Monitoring/alarming system for battery powered devices

This community gave me such a lot of information and knowledge… time to strike back. :wink:

Hereby I want to share my solution for monitoring battery powered devices and alarming if necessary.
I read a lot about this in several posts but I did not find the full solution I had in mind. So I tried to put all the pieces together for my own purposes. Maybe it’s helpful for others too.

Problem
How do I know, when a battery runs dry?

Simple solution
Create an automation and trigger it using the battery sensor of the device.
Create another automation for the next device.
Create another automation for the next device.
…and so on
I started with this but I don’t like it anymore. Too much automations to set up, too much work. And every time you add or remove a device you have to do the same work again and again and again…

Objective
Create a fully automated system for monitoring and alarming low battery levels.

Requirements

  • fully automated, once the setup is done it runs without any further interaction for any device, even when added in future
  • possibility for customization (but should run without customization too)

Constraints
There must be a sensor… well, where else should we know from. Usually every battery powered smarthome device should have a sensor for the battery level. If not… maybe look for another device. :wink:

Solution
Fortunately Home Assistant has device classes and all the sensors of my devices which are busy reporting the battery level have the device class “battery”. Sounds reasonable, we can work with this.

Here it is:

automation:
  - id: "battery_level_check"
    alias: "Energy: Check battery level for all devices"
    mode: restart
    trigger:
      - platform: time
        at: "16:00"
    action:
      - service: script.battery_level_check_multi

script:
  battery_level_check_multi:
    alias: "Energy: Check battery level for all devices"
    mode: queued
    sequence:
      - repeat:
          # get alle entities with device class "battery"
          for_each: "{{ states.sensor | selectattr('attributes.device_class', 'eq', 'battery') | map(attribute='entity_id') | list }}"
          sequence:
            - service: script.battery_level_check_single
              data:
                entity: "{{ repeat.item }}"

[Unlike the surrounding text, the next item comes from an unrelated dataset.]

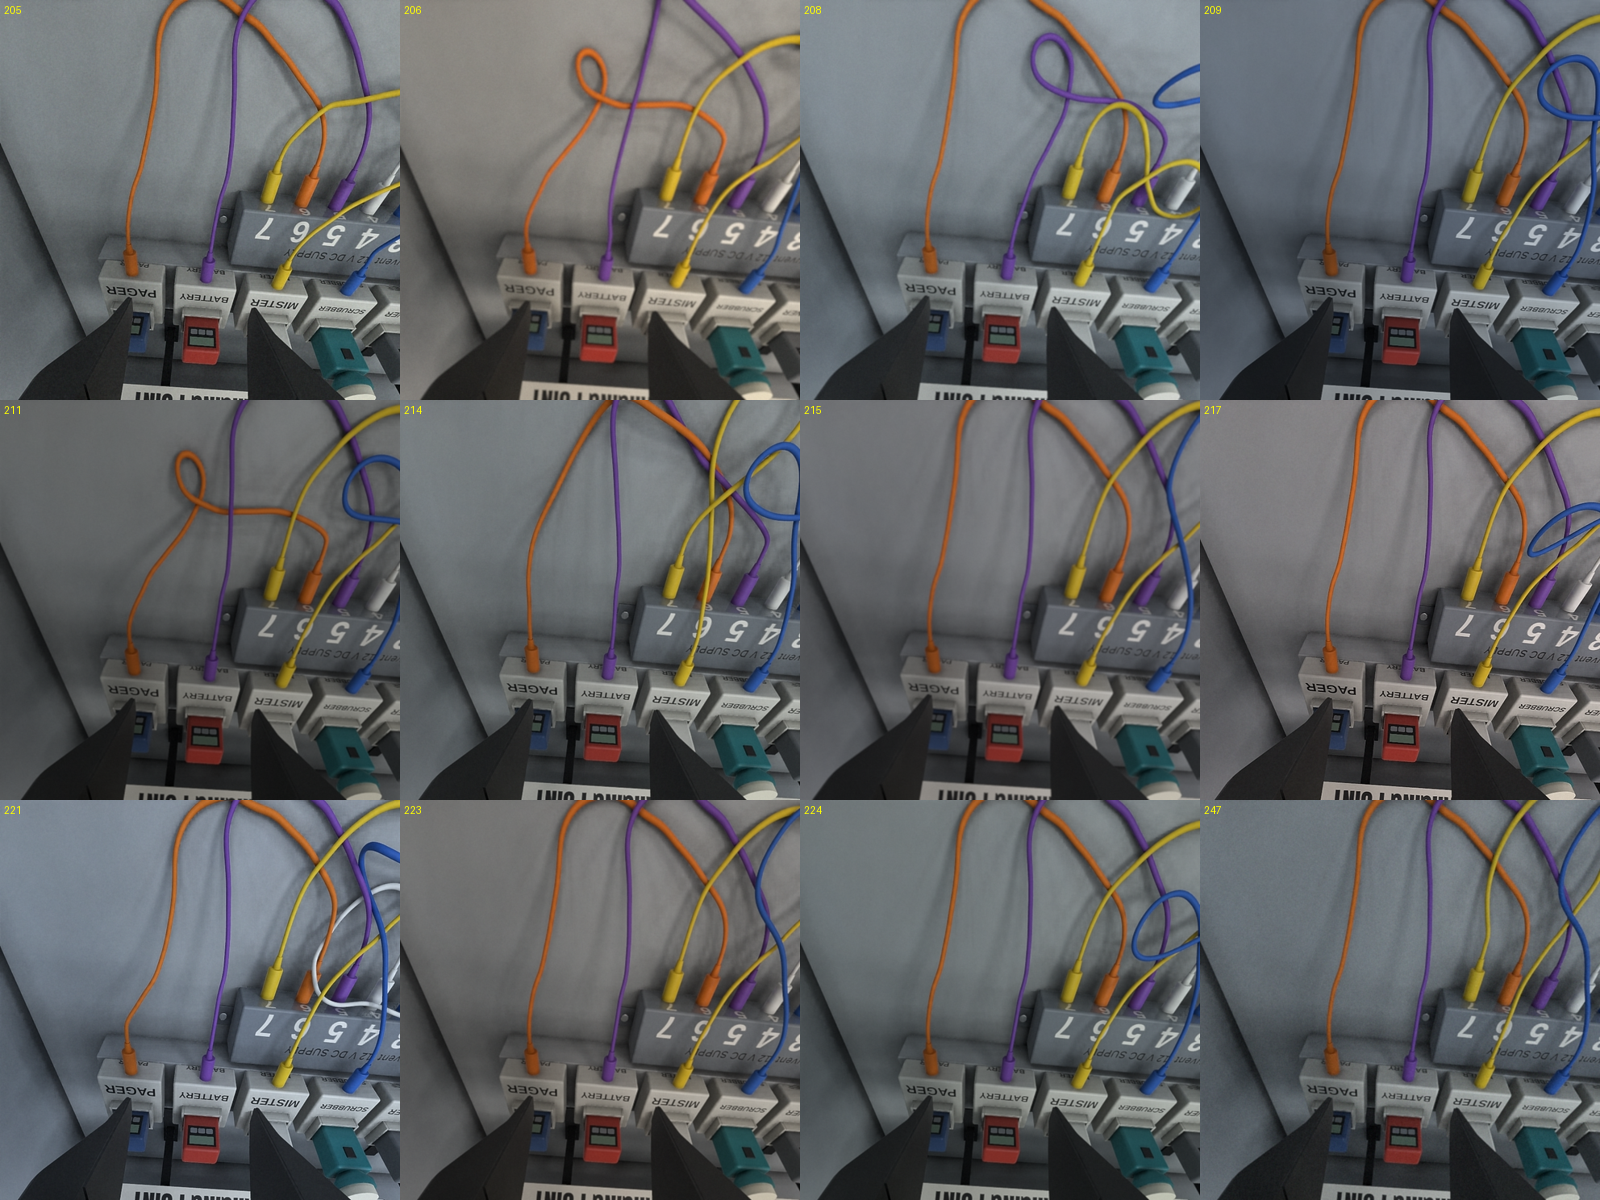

  battery_level_check_single:
    alias: "Energy: Check battery level for one device"
    mode: queued
    sequence:
      # check if 'entity' is set and a real entity
      - condition: template
        value_template: "{{ entity is defined and states(entity) != 'unknown' }}"
      # check if battery level is below 'battery_min'
      - condition: template
        value_template: "{{ states(entity) | int(0) <= state_attr(entity, 'battery_min') | int(30) }}"
      # send message
      - service: script.message_warning_battery
        data_template:
          device: "{{ device_attr(entity, 'name_by_user') }}"
          description: "{{ area_name(entity) }}"
          battery: "{{ states(entity) | int(0) }}"
          type: "{{ state_attr(entity, 'battery_needed') if state_attr(entity, 'battery_needed') != none else '<unknown>' }}"

The real magic happens in the template behind “for each:”.
It’s of course possible to compact all the code into one big automation but for clarity reasons I decided to split it into the triggering automation and the two scripts.

The messaging script “script.message_warning_battery” turns everything into a Pushover message but this is not the scope of this post. Feel free to adapt it to your needs.

Customization
The threshold when to alarm a battery level and a useful information about the type of battery needed can be customized using the file ‘customize.yaml’.
An entry there could look like this:

sensor.devicexyz_battery_level:
  battery_needed: "2 x AAA"
  battery_min: 40

You need the entity of the battery level sensor. The battery type is a simple text, put in whatever you may find reasonable, the “battery_min” value is in percent and is compared against the state of the battery level entity.
If those customized values are not defined, the script defaults to “unknown” and 30%.

What’s left
I had to learn that some of my devices silently break down because of an empty battery. But the last sensor value was far above the threshold. Obviously the battery sensor values are not always as accurate as I wish.
The herewith proposed solution will never find those devices since the battery level looks good forever in this case.

In the next days I will introduce another solution to find those devices too.

1 Like

This looks interesting.

It’s two different items, correct? One automation and one script?

I monitor my battery levels but I also monitor unavailable entities too - “belt & suspenders” approach because I don’t trust device battery reporting.

1 Like

One automation and actually two scripts as you can see in the YAML code.